莫沾衣搖頭。他喜歡吃東西不假,可是他現在一點胃口也無。“為什麼我的傷口又疼了,早上明明已經不疼了。”
“你把咱倆做的事給忘了?”賀輕舟薄怒質問。這事怎麼能忘。見莫沾衣眸子朝上認真在想,他從小榻上拿過一方汗巾,不滿道:“瞧見上面的血沒?你要是女子,這便是你在賀家少夫人身份確定下來的證明。
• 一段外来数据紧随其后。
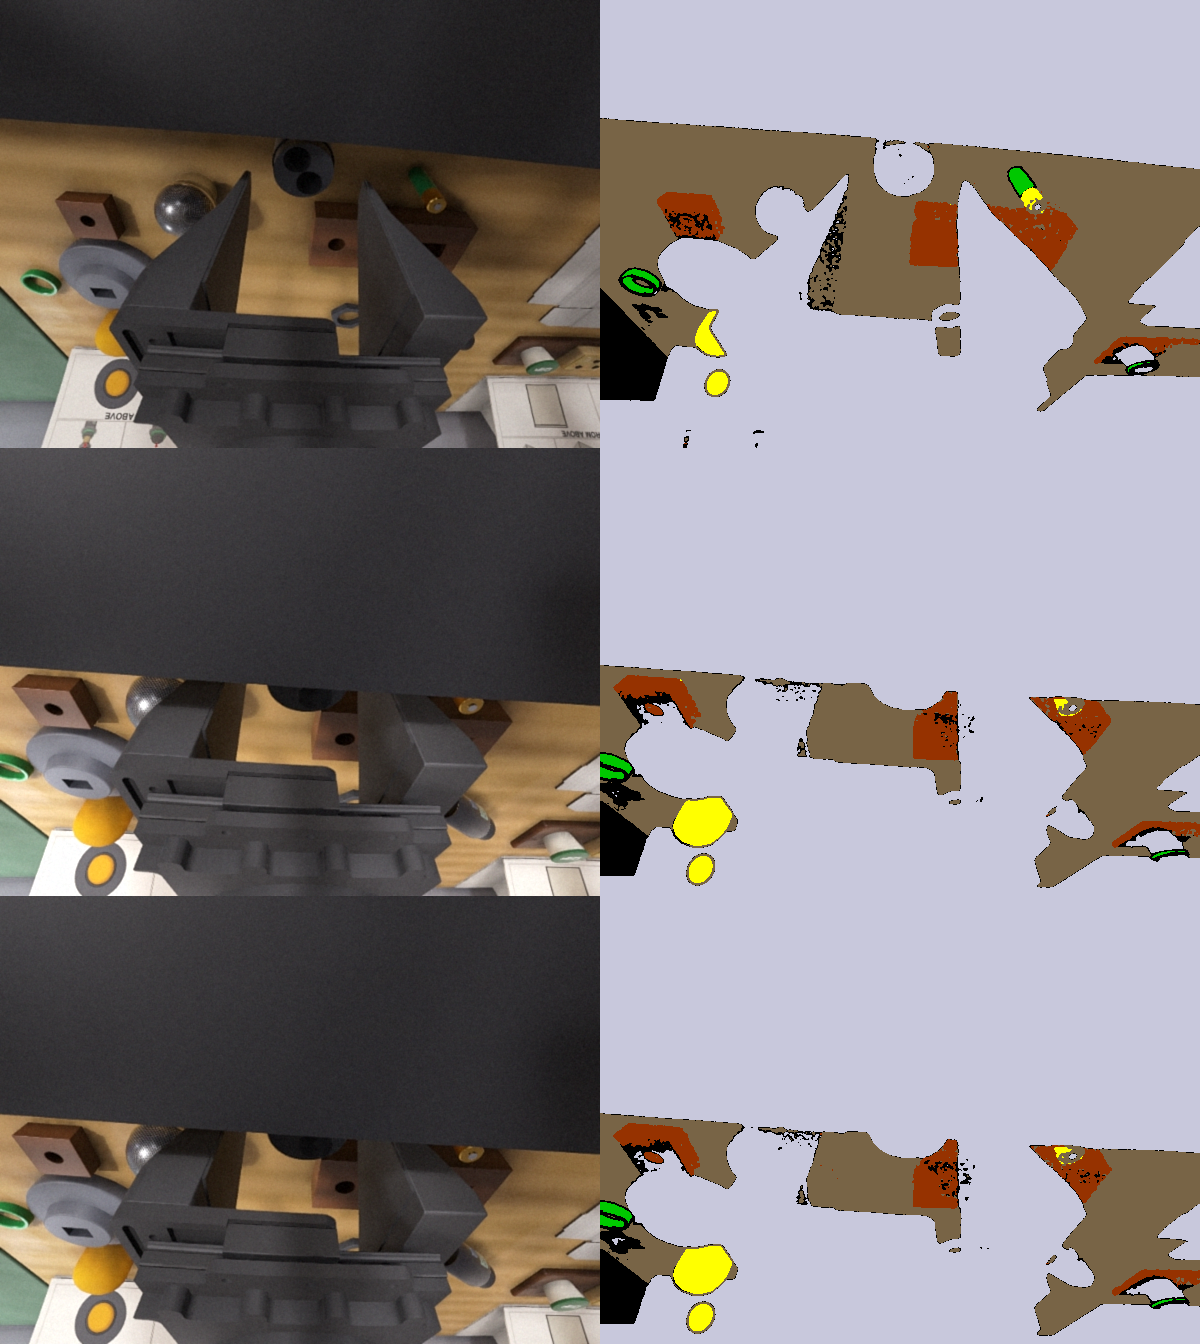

別人見了,都得打心眼裡承認你的身份。”
“當然,你是男子,不用講究這個。”賀輕舟的聲音緩下來,帶著幾分不易察覺的抱歉:“可,那也是咱倆的第一次,我就隨手抽了張汗巾接在下面。後來你屁股上的傷口裂開,血流的太多,整個汗巾都紅了,褥子也溼了一大片。”
賀輕舟見莫沾衣不答話,有些虧心,反倒惱怒起來。“你聽懂了沒?”
“我,我流血了?怪不得這麼疼。”莫沾衣點頭,示意自己聽懂了。“我記得你壓在我身上,然後……”莫沾衣突然睜大眼,不敢置信的問:“你,你,你是不是碰了我那裡?”
“嗯。”賀輕舟一口承認。他跟自己明媒正娶的夫人鴛鴦同帳,誰也挑不出錯。
莫沾衣臊紅了臉:“髒死了。沒想到你居然,居然有哪種嗜好。小解的東西怎麼能往我哪裡送,你,簡直豈有此理。”